Amazon‘s neverending good news show is over: during the holidays the company expects its lowest turnover growth in years. On top of that, its home fashion brands are quite the disappointment. On the other hand, the retailer seems to be evolving to slower but more profitable growth.
Missed turnover expectations
Amazon’s quarter results were far from bad, but still the company missed analysts’ turnover expectations. The gross profit per share ended at 5.75 dollars (5.0 euros), quite a bit more than the 3.11 dollars (2.7 euros) Wall Street was hoping for and spectacularly more than the 52 cents per share it achieved the year before. Turnover did not maintain the same growth pace, though: 56.6 billion dollars (50 billion euros) is admittedly far more than the 43.7 billion dollars of last year, but also quite a bit less than the 57.1 billion dollars analysts were counting on.
Worse for analysts and investors are the predictions for the vital fourth quarter: Amazon predicts turnover between 66.5 billion and 72.5 billion dollars (58 to 63 billion euros), but analysts were counting on 73.8 billion dollars (65 billion euros). Profit will also be lower than the 5.79 dollars per share Wall Street was originally expecting. This is Amazon’s lowest growth prediction in years, causing its worst stock plummet since January 2016.
Barely 100 items of apparel per month
RetailDive believes that one of the jarring factors is Amazon’s fashion department: while the e-commerce giant is betting on private labels (66 of Amazon’s 74 registered private labels are clothing brands), most of the corporation’s own women’s fashion brands (82 %) barely sell a hundred items per month, according to data platform Jungle Scout’s calculations. Out of Amazon’s ten worst performing private labels, nine of them are women’s and girl’s fashion brands.

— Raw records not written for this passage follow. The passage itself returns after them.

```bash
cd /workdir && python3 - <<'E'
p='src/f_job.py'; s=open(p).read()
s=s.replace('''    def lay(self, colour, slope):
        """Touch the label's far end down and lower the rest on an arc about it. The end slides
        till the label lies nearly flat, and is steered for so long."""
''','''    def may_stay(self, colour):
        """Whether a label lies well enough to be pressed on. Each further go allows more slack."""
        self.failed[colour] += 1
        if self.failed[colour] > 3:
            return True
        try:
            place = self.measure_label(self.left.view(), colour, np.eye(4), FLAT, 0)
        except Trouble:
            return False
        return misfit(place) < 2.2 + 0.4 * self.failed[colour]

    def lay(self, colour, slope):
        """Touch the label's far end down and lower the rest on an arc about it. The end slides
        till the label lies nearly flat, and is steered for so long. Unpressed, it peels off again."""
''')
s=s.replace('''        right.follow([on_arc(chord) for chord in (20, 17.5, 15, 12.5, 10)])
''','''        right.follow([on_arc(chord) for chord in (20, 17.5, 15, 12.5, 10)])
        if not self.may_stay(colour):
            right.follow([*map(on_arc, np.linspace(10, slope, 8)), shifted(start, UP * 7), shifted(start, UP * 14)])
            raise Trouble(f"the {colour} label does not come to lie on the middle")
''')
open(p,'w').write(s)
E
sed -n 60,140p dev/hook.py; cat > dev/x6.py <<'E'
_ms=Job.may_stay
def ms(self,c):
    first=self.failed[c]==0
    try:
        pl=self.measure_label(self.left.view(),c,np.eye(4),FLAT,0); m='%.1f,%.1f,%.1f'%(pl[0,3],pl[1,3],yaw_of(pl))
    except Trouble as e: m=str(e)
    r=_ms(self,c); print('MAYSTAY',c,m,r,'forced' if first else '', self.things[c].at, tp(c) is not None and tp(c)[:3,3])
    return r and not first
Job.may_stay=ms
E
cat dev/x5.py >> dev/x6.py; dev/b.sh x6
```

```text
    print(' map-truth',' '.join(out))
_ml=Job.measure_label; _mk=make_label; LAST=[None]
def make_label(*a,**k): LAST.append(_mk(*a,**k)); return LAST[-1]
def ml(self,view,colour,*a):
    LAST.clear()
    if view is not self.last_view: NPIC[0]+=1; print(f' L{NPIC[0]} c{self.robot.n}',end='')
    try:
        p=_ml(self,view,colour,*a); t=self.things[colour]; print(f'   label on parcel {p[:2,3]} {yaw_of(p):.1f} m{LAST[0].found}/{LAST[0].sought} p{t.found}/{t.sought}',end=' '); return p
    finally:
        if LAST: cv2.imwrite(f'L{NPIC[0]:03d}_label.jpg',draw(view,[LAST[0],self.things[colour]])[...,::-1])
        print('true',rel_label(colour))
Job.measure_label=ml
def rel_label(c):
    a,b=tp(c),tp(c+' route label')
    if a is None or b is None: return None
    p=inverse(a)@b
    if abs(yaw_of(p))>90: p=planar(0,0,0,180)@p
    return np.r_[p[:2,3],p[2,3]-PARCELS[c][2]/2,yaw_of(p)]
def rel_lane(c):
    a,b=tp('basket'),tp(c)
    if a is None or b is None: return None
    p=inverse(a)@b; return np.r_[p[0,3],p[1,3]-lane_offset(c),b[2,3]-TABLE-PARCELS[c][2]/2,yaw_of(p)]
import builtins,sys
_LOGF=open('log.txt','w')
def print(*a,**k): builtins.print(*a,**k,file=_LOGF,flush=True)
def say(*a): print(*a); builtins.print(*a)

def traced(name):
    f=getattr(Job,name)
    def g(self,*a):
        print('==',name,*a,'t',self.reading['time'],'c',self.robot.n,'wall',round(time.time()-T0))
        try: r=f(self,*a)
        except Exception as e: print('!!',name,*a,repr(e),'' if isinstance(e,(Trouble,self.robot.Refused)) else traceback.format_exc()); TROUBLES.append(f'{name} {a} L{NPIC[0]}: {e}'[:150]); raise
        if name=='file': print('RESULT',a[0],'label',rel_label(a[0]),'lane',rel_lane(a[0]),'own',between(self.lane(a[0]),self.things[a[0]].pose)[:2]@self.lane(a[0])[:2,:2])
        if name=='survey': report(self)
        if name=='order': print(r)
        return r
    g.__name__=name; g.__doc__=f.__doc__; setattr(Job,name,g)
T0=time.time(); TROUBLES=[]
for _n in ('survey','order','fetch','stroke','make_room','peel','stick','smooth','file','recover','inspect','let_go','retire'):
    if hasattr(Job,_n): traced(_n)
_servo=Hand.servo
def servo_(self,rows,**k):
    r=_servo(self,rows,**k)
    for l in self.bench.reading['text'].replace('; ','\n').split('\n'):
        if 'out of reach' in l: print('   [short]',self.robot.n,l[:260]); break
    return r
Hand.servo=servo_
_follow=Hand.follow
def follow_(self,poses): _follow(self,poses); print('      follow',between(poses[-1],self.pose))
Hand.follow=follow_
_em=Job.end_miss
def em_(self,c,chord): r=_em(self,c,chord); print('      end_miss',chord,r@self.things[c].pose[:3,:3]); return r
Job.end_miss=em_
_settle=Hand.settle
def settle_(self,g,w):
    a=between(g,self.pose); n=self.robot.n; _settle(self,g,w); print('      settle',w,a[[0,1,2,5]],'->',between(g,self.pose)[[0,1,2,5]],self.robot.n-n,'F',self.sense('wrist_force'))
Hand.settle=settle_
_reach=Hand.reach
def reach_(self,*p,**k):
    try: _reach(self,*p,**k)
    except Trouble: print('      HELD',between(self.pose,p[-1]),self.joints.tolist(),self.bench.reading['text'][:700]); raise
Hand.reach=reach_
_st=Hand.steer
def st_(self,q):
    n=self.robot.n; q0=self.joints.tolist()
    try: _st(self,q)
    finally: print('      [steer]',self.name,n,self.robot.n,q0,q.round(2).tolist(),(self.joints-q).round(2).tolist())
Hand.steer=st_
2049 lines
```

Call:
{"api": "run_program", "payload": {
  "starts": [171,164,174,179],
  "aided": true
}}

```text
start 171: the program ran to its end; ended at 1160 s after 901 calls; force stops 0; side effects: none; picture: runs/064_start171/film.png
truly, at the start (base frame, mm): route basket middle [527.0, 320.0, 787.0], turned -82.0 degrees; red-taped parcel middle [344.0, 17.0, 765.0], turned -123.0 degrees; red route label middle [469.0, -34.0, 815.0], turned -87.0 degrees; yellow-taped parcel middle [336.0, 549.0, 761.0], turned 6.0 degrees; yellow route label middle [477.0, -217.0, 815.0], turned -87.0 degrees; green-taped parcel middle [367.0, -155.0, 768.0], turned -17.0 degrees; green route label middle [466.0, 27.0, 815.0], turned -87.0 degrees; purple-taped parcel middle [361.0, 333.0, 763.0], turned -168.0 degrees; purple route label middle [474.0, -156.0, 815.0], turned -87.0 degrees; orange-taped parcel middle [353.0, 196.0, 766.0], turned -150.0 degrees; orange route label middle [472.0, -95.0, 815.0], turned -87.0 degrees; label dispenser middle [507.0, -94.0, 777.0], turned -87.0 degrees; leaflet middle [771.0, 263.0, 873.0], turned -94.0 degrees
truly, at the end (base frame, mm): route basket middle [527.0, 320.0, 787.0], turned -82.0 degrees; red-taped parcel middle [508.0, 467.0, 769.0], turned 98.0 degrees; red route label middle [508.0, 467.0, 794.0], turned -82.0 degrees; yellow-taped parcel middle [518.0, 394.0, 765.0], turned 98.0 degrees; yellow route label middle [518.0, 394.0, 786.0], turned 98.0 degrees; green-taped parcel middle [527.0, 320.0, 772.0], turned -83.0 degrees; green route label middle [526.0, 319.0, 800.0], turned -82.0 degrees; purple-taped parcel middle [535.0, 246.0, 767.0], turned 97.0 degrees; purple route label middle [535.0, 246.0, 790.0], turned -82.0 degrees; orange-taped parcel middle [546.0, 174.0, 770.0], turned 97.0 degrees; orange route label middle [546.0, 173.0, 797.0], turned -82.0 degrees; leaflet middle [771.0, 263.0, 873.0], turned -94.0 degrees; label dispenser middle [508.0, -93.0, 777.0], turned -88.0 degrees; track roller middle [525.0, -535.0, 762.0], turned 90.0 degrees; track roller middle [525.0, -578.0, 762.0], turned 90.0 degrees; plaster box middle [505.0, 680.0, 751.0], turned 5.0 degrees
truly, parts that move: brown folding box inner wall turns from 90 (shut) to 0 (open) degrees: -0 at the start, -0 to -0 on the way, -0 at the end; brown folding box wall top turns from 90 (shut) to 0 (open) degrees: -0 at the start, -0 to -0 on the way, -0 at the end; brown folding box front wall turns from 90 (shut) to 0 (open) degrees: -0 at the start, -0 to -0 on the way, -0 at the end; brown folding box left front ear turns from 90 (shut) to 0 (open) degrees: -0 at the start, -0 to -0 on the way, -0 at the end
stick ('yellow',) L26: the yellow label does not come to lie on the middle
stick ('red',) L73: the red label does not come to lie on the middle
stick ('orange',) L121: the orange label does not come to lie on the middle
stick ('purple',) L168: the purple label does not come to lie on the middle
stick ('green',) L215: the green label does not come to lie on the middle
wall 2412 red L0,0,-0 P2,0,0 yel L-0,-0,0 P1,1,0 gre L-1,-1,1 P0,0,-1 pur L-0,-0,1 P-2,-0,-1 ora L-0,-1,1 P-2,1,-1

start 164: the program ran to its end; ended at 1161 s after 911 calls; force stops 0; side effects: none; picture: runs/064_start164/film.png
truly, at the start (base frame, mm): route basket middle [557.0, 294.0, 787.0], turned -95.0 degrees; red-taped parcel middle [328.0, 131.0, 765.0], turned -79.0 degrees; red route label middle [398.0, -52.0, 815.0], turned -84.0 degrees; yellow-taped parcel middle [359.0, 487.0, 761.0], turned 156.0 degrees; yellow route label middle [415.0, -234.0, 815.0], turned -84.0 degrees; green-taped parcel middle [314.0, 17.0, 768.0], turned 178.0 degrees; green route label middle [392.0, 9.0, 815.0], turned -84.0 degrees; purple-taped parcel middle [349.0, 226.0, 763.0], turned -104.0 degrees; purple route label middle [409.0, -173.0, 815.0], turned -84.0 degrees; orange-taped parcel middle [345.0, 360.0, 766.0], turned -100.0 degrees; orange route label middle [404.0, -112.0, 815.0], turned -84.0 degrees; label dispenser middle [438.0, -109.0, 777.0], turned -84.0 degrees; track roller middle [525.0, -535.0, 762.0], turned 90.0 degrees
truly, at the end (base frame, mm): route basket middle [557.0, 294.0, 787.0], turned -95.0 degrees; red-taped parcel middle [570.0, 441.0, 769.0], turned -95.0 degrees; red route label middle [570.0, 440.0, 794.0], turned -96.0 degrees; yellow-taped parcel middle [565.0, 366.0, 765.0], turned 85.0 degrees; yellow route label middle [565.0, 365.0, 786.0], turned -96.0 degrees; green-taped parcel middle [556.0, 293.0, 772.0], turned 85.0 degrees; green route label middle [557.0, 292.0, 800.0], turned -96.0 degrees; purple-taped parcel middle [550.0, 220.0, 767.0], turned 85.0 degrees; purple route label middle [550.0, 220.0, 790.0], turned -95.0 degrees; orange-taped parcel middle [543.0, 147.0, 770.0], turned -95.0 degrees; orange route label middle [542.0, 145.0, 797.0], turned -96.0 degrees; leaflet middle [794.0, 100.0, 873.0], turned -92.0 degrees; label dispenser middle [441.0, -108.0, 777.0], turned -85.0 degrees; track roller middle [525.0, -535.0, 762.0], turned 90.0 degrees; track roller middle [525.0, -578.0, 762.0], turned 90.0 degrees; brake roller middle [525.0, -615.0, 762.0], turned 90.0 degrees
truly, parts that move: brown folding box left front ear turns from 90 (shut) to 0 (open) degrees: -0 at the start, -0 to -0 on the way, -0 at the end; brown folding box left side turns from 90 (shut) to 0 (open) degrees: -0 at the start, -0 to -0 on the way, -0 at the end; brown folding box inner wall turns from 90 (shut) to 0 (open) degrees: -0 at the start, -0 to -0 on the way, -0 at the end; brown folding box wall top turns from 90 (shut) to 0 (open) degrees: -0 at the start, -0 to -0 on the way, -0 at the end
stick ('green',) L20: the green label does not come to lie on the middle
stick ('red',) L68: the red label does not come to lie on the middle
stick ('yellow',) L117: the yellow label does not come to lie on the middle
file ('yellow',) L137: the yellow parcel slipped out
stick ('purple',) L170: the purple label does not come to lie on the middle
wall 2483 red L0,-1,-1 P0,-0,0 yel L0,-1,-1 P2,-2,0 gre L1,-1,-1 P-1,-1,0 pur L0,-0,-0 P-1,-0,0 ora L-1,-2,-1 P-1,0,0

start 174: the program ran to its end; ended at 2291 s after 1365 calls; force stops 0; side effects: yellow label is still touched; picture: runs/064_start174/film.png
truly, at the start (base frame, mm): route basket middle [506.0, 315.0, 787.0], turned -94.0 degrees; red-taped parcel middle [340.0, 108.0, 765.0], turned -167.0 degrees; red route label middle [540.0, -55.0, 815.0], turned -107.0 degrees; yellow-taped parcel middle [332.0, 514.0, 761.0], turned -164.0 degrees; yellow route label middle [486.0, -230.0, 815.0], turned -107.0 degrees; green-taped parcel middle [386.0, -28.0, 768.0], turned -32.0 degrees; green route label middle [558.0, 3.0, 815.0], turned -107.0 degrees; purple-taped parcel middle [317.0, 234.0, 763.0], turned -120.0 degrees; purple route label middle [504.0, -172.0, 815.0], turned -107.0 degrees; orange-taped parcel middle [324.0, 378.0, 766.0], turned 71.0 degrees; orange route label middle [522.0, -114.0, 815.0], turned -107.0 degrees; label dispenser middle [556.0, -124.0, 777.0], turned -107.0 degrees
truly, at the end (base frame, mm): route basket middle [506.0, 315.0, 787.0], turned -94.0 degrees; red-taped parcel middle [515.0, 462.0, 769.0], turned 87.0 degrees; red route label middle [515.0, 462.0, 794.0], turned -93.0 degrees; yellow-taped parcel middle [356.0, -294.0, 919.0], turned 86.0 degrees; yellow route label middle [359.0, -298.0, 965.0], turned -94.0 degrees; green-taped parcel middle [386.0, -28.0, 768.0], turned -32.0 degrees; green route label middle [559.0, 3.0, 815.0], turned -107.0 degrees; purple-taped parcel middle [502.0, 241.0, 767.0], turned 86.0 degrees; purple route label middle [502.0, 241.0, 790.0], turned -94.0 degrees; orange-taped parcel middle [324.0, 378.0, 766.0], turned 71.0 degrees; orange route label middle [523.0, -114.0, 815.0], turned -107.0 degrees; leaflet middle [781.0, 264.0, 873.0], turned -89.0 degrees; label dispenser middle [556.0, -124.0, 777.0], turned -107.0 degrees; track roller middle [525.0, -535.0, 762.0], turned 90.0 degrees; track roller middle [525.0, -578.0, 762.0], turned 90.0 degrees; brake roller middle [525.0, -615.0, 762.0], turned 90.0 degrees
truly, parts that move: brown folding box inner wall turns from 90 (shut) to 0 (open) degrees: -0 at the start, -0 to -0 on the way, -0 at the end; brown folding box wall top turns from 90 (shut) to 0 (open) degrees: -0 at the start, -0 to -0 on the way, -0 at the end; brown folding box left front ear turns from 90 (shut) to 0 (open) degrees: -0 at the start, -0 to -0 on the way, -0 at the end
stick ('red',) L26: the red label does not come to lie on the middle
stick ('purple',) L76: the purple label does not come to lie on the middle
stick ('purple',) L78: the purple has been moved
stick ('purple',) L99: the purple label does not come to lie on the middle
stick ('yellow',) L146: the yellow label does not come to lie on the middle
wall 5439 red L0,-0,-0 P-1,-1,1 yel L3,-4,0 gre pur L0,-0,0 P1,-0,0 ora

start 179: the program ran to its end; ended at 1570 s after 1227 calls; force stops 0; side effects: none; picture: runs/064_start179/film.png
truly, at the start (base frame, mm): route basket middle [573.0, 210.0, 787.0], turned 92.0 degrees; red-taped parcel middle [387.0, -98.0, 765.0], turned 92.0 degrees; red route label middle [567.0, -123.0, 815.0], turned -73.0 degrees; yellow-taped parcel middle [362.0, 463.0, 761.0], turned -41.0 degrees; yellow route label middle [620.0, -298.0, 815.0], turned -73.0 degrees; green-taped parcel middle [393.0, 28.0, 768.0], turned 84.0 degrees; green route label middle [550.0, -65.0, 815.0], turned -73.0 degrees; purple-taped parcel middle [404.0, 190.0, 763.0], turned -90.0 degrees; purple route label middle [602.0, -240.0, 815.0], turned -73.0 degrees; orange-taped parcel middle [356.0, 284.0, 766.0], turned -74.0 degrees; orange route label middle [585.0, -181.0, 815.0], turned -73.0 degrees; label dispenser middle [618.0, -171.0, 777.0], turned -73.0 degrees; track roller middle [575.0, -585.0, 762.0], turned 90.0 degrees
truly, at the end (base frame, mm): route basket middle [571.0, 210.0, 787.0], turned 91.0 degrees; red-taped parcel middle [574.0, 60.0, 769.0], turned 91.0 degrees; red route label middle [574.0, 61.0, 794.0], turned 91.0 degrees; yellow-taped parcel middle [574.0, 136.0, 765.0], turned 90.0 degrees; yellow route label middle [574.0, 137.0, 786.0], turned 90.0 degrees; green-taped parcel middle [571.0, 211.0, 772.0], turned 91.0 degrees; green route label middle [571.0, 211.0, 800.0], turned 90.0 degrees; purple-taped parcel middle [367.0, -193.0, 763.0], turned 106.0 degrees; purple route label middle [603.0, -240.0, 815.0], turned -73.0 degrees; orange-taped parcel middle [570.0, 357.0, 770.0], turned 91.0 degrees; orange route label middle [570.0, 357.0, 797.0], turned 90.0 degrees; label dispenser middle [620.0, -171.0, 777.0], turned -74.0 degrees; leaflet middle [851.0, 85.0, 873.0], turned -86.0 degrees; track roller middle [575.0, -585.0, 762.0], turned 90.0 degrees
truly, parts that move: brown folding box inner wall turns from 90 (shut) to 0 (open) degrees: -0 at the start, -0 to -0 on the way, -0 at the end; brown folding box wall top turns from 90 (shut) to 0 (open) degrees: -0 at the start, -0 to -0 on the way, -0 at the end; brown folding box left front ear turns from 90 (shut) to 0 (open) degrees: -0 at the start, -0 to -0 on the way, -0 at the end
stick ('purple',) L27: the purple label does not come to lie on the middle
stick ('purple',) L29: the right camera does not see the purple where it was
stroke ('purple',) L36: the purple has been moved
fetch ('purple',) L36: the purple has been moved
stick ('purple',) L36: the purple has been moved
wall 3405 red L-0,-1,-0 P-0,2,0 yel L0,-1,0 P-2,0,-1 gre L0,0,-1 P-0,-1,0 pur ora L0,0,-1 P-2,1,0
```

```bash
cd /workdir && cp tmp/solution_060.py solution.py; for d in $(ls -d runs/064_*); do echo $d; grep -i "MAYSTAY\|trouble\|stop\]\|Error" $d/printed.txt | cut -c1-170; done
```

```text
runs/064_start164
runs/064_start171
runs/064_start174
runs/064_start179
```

Men’s wear is doing better: Amazon is reported to be selling triple that amount per month on average. But that is still nothing compared to appliance brands AmazonBasics Presto, which provide a monthly turnover of 604,500 dollars (30,000 euros) and 108,735 dollars (95,000 euros) respectively.
Still, Amazon wants to be taken seriously as a fashion retailer, as the launch of its first physical pop-up store in Baker Street, London shows. Meanwhile, the retail giant is experimenting with ways to make online shopping for clothes more fun, for example by using the Amazon Echo camera for selfies, SnapChat Amazon Visual Search and a Prime Wardrobe service, where you only have to pay for the items you keep.
More profits from platform services
Amazon is boasting that the lower expectations are not just bad news: despite slower turnover growth, the company is slowly becoming more profitable. In addition, it gets less immediate turnover from its own sales, because today 53 % of goods sold on Amazon are coming from external platform sellers, but Amazon is getting lucrative turnover from its services to those sellers.
These services rose in the third quarter by 31 %, reaching 10.4 billion dollars (9.1 billion euros). Amazon earned 2.5 billion dollars (2.2 billion euros) in the third quarter from marketing and advertisement services on its own platform: no less than a 122 % increase! CFO Brian Olsavsky has stated that the company is working at higher efficiency, hiring fewer people than it used to and needing less new storage room.